How does Firework plan to tackle more established platforms in India like TikTok, YouTube and Instagram?

We are not getting into a firestorm with anyone about the number of downloads in India.

We will focus on good quality content. That is the most sensible thing to do. We are not getting into a firestorm with anyone about the number of downloads or anything like that. I think that is a strategy which is disastrous in the long run. I don’t think there is any business on the internet that has succeeded by buying billions of users.

How would you judge the success of the platform?

I’ll judge success on the basis of the number of daily active users. We aim to get to about 100 million daily active users in a year’s time and that is something we are on track for. We haven’t spent money on acquiring users. We’ve been lucky enough to have intelligent creators who have created content and then gone out and spoken about us. Usually, within 30 days of installing an app, almost 90-95% of all downloads get uninstalled in markets like India and Latin America. So, if we keep buying and then losing consumers, that stickiness is never going to be achieved.

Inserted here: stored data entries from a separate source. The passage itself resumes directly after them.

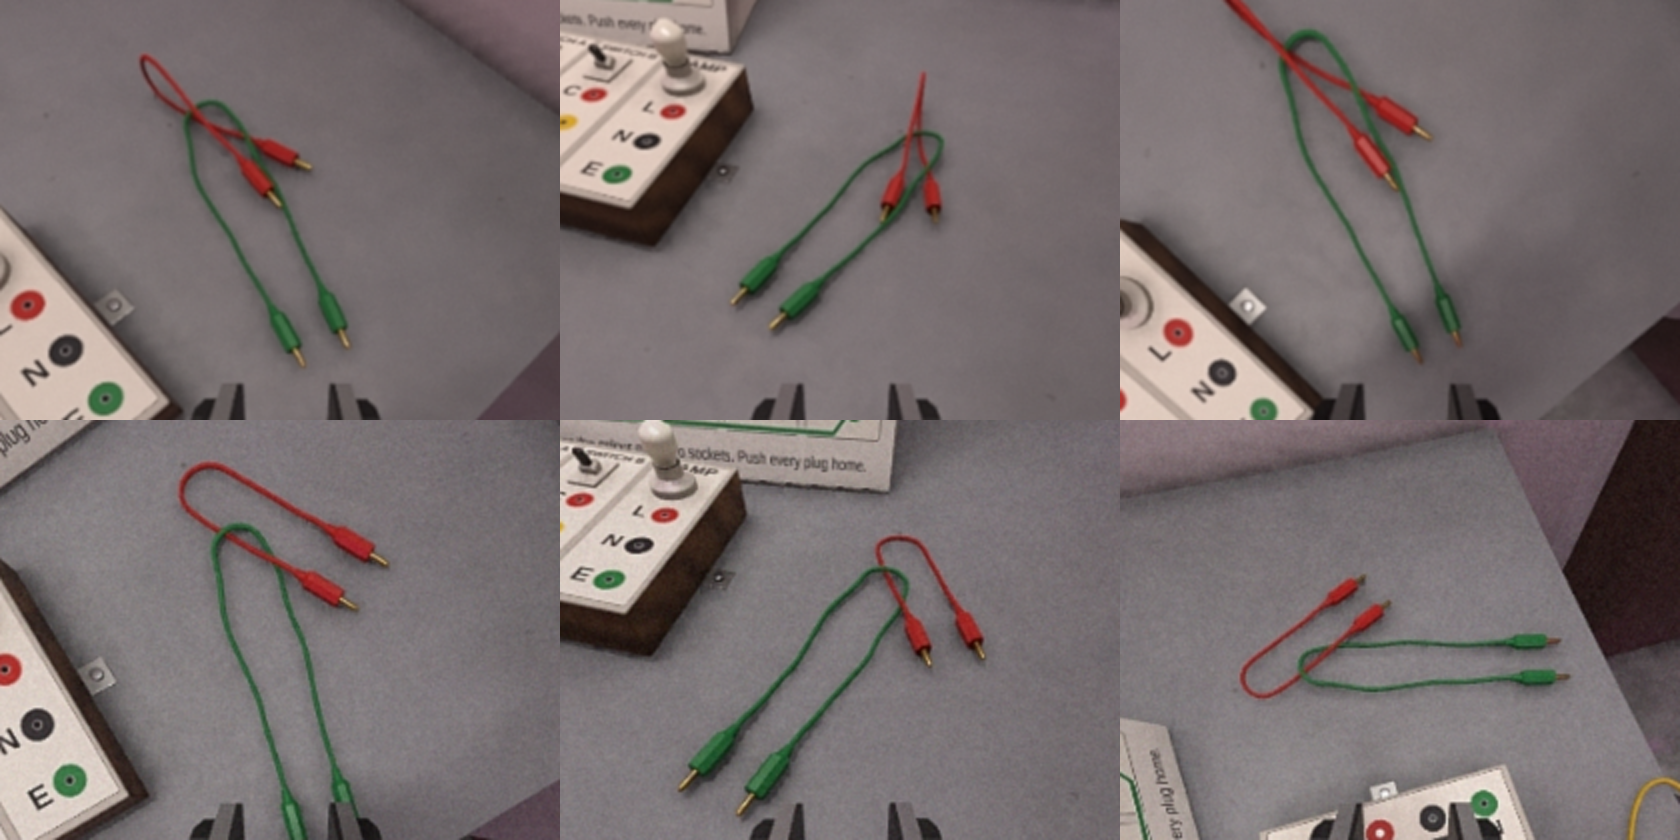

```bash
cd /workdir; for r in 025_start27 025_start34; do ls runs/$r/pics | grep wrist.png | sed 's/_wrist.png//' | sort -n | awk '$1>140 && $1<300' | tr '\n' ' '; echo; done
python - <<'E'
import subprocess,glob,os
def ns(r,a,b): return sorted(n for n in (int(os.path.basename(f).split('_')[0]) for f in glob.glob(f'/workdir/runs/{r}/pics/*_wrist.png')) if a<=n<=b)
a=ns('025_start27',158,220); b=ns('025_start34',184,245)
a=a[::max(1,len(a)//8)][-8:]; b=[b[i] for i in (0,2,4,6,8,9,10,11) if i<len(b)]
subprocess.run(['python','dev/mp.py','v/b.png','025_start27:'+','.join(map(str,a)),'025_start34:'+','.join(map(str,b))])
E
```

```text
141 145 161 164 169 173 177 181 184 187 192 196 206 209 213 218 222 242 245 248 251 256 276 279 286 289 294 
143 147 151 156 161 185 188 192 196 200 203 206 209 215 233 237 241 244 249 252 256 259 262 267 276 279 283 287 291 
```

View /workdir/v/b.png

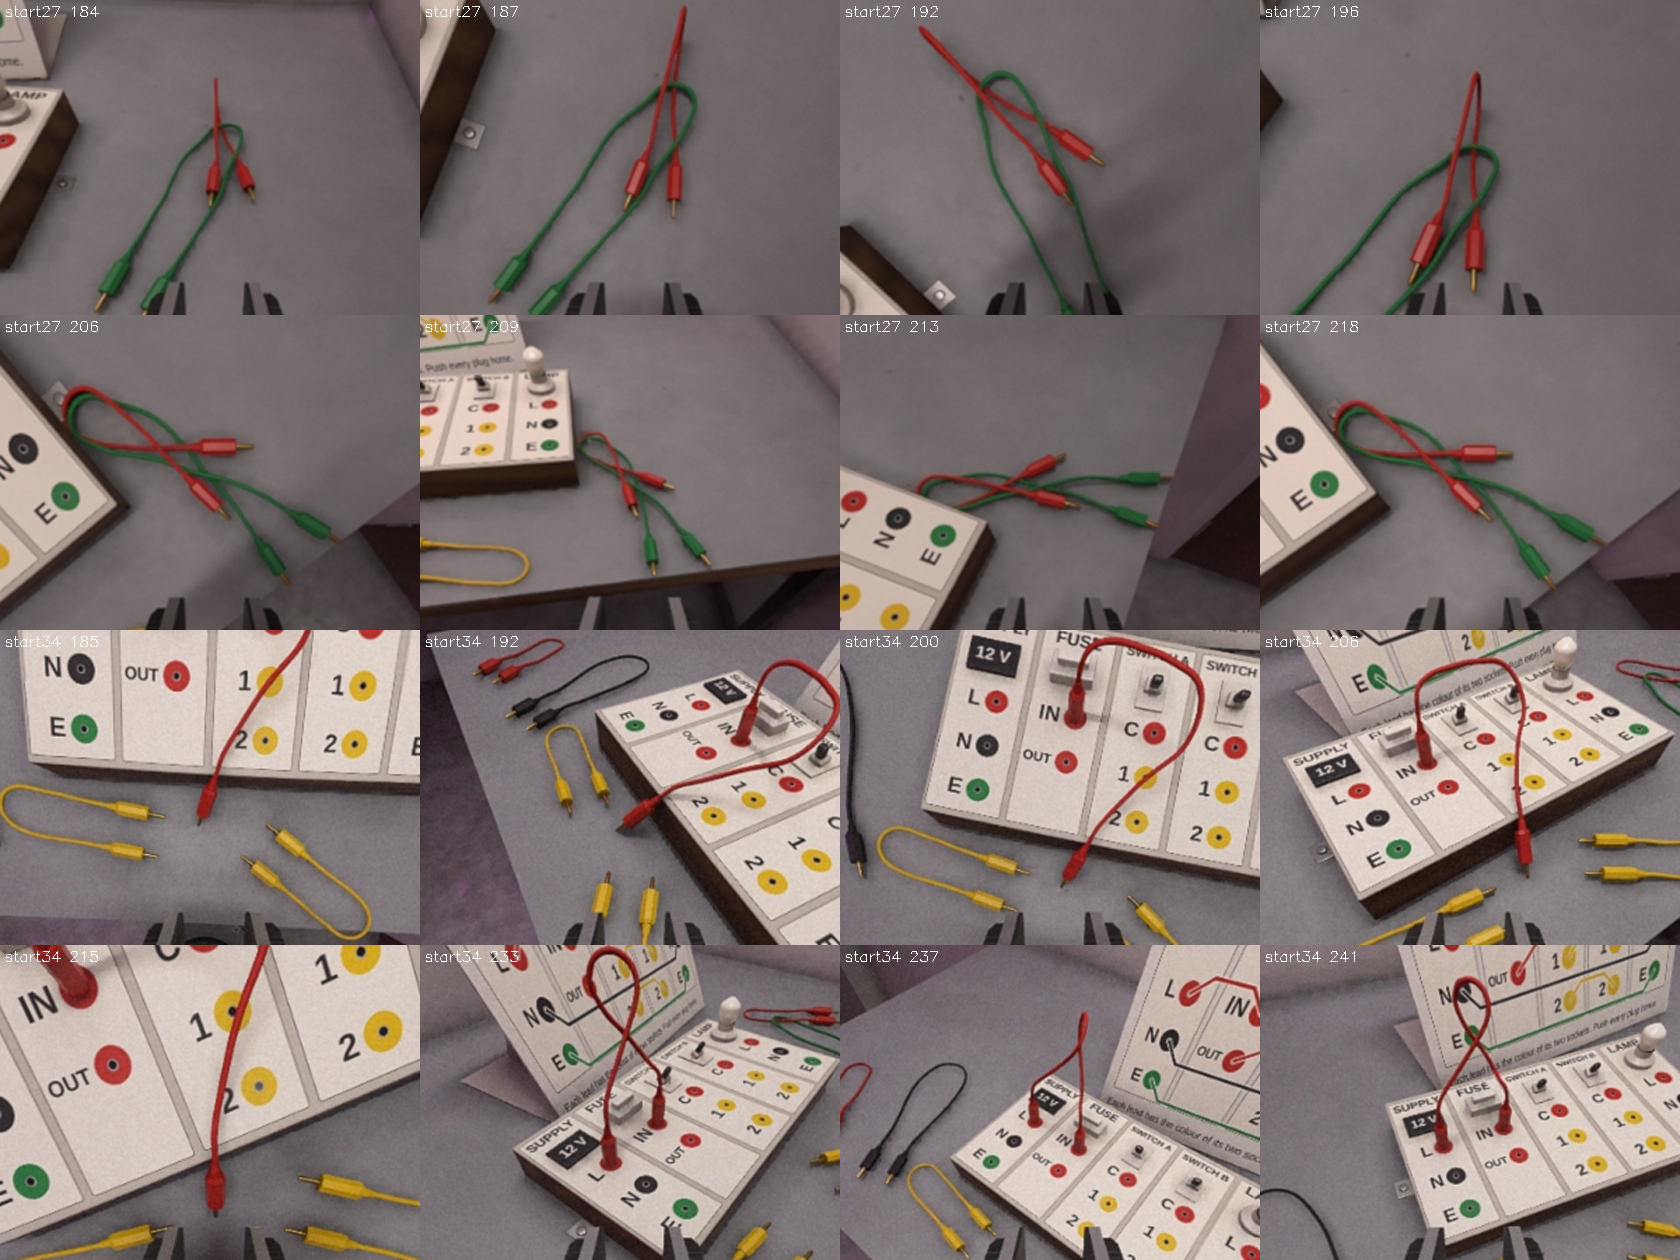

What’s the biggest challenge you foresee in establishing Firework in India?

In the next three months, the greatest challenge in India will be to get creators to understand how to tell a story in 30 seconds. There are many ways in which 30-second videos can be made and I think a lot of work needs to be done around that itself. We need to pick people who can do this at scale very quickly and get them to educate, guide and mentor others who want to come on board. That is going to take time. Without creators, we won’t have enough videos, and without videos, we won’t be able to attract users. We do not want to be in a situation in which users run out of interesting videos to watch.